А впрочем, он учился хорошо, переводил умело и охотно древних авторов, отлично успевал по тем предметам, к коим ощущал душевную склонность, и полностью обещал вписаться в свой век Просвещения, и в парике напудренном его бы лицезрели равнодушные потомки на обложке нудного собрания сочинений.

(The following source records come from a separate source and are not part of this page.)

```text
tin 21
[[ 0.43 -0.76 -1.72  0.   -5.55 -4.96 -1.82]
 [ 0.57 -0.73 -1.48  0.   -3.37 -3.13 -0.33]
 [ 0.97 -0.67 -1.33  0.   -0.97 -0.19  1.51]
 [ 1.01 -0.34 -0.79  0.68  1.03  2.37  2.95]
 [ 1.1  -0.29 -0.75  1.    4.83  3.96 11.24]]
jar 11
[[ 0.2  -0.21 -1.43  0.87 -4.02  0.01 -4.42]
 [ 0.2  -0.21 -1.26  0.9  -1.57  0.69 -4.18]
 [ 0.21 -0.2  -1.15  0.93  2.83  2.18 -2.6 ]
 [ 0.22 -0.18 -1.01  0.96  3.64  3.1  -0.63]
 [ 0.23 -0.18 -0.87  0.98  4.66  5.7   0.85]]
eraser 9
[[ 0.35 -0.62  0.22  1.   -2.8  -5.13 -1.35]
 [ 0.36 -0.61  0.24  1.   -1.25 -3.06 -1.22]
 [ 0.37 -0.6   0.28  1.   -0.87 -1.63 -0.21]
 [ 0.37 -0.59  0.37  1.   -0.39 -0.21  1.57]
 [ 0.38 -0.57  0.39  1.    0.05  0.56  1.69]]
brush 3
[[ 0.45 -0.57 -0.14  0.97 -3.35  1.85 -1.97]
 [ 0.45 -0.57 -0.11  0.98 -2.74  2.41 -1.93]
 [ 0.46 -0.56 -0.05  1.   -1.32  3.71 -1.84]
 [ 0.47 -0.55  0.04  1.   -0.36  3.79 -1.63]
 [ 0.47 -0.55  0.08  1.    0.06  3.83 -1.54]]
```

Подводило только поведение, а точнее выражаясь – благонравие. То есть тот таинственный и неясно очерченный, но весьма злокозненный предмет преткновения многих талантливых людей. Ибо гулял Барков, словно моряк на берегу или монах в коротком отпуске из обители. Второе будет поточней, поскольку он будто наверстывал годы, прожитые в строгой семье и постно-пресной духовной семинарии. Учинял он пьяные шумные кутежи, а на отеческое увещевание старших – отвечал насмешливо и без тени почтения к возрасту. По распоряжению ректора университета бывал наказан неоднократно (то есгь попросту секли голубчика), а однажды, как ему показалось, наказали его без вины, чего стерпеть никак было нельзя, это понятно. И понятно, что для храбрости он выпил и отправился бить морду НР кому-нибудь, а ректору университета. И наплевать ему было, грубияну, что это не простой был ректор, а большой ученый и географ Крашенинников, еще ботаник и неустрашимый путешественник, соратник Ломоносова по очищению русской науки от иностранцев (да-да, это давно в России началось, только тогда евреями были немцы).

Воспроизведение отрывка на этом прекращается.